When the Civil War broke out in 1861, shortly after Lincoln's inauguration as America's 16th president, he maintained that the war was about restoring the Union and not about slavery. He avoided issuing an anti-slavery proclamation immediately, despite the urgings of abolitionists and radical Republicans, as well as his personal belief that slavery was morally repugnant. Instead, Lincoln chose to move cautiously until he could gain wide support from the public for such a measure.
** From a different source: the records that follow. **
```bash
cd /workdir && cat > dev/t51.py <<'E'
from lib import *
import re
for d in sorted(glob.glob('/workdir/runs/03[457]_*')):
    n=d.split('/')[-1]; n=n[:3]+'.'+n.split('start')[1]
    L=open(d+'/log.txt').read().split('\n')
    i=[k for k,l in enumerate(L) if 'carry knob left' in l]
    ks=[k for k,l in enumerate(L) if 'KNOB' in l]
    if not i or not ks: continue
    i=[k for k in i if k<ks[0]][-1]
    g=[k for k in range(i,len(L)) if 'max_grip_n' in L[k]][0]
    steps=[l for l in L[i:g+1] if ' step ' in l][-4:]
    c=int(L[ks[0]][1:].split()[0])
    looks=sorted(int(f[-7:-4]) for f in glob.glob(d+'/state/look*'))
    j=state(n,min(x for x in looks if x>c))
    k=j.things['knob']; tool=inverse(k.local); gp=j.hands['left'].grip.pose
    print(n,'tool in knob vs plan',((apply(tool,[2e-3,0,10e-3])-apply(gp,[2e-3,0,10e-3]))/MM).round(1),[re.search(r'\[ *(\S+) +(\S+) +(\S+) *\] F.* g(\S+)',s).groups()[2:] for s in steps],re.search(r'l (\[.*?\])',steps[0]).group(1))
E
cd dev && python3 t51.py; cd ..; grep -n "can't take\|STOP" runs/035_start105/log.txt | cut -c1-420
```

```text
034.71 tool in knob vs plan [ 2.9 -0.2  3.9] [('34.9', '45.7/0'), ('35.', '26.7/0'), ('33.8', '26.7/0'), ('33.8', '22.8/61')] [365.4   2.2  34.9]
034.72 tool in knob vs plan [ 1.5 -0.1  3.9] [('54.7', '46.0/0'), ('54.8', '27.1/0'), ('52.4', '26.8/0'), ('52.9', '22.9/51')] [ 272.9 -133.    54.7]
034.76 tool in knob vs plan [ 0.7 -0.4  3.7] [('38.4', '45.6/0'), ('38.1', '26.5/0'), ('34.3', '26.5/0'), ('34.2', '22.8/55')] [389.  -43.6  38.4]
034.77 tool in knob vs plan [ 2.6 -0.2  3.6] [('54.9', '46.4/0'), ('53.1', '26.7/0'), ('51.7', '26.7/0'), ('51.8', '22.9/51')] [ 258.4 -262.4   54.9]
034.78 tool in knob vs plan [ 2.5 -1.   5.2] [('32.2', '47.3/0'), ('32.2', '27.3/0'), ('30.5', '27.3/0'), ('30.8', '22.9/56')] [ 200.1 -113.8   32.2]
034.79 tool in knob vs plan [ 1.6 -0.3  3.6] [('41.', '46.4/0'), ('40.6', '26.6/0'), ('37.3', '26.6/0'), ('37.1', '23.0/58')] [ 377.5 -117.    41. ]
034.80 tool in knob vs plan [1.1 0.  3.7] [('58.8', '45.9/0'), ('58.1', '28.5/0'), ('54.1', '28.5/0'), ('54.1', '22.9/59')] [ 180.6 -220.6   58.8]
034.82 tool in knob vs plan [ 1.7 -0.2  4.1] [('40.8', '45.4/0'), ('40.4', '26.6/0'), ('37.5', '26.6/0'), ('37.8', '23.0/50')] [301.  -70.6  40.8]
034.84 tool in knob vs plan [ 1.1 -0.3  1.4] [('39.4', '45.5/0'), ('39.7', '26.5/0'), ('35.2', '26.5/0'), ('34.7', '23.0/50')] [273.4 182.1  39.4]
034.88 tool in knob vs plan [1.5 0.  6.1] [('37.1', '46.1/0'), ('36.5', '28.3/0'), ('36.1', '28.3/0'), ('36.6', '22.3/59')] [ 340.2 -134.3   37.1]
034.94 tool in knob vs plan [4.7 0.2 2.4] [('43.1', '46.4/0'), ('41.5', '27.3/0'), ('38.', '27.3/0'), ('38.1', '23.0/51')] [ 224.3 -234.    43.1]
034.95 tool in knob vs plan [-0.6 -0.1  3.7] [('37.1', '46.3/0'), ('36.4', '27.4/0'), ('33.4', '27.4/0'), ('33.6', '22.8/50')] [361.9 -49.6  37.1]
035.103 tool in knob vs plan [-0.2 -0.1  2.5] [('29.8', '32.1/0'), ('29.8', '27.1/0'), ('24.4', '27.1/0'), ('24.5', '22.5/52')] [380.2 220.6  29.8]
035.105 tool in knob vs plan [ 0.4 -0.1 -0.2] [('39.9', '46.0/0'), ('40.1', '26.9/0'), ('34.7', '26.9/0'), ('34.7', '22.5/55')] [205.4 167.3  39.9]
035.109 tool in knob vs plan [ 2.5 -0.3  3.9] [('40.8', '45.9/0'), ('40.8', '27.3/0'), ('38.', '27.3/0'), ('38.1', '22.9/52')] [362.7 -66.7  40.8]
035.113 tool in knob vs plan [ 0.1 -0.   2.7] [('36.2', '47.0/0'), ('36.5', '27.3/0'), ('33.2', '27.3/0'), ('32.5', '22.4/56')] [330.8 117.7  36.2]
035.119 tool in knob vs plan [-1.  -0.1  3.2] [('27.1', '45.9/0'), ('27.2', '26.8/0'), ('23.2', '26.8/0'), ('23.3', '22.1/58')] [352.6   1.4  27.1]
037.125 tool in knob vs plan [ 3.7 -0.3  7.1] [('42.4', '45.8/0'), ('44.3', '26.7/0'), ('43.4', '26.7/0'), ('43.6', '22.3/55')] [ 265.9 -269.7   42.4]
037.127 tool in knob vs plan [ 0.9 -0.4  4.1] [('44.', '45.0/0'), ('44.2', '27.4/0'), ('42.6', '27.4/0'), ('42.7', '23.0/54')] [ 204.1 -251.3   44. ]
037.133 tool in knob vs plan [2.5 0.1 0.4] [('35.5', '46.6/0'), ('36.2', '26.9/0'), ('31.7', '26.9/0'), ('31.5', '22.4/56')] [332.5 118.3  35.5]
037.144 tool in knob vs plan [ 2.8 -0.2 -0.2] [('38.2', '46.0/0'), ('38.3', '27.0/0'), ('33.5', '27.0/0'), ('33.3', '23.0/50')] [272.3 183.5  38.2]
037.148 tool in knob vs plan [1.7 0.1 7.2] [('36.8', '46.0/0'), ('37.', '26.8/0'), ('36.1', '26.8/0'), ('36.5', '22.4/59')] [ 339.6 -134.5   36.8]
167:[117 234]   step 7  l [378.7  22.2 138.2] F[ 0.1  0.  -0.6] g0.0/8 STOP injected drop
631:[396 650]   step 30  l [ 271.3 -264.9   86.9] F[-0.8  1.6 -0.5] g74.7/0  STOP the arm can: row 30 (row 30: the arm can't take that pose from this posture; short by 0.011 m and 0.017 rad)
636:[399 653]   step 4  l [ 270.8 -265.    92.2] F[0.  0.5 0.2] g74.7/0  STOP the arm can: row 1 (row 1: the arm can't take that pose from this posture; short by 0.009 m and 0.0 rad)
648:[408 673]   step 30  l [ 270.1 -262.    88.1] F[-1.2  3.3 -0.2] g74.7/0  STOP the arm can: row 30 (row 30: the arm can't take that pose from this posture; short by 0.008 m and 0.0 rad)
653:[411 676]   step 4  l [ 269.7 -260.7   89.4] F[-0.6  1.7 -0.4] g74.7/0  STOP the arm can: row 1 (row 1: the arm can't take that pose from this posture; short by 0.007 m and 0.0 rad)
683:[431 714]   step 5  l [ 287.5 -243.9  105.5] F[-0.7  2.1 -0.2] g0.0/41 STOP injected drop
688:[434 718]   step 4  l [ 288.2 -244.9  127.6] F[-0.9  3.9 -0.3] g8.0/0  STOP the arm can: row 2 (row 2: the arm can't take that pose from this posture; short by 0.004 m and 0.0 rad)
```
In July 1862, Lincoln informed his cabinet that he would issue an emancipation proclamation but that it would exempt the so-called border states, which had slaveholders but remained loyal to the Union. His cabinet persuaded him not to make the announcement until after a Union victory. Lincoln's opportunity came following the Union win at the Battle of Antietam in September 1862. On September 22, the president announced that slaves in areas still in rebellion within 100 days would be free.

On January 1, 1863, Lincoln issued the final Emancipation Proclamation, which declared "that all persons held as slaves" within the rebel states "are, and henceforward shall be free." The proclamation also called for the recruitment and establishment of black military units among the Union forces. An estimated 180,000 African Americans went on to serve in the army, while another 18,000 served in the navy.

After the Emancipation Proclamation, backing the Confederacy was seen as favoring slavery. It became impossible for anti-slavery nations such as Great Britain and France, who had been friendly to the Confederacy, to get involved on behalf of the South. The proclamation also unified and strengthened Lincoln's party, the Republicans, helping them stay in power for the next two decades.

The proclamation was a presidential order and not a law passed by Congress, so Lincoln then pushed for an antislavery amendment to the U.S. Constitution to ensure its permanence. With the passage of the 13th Amendment in 1865, slavery was eliminated throughout America (although blacks would face another century of struggle before they truly began to gain equal rights).

Lincoln's handwritten draft of the final Emancipation Proclamation was destroyed in the Chicago Fire of 1871. Today, the original official version of the document is housed in the National Archives in Washington, D.C.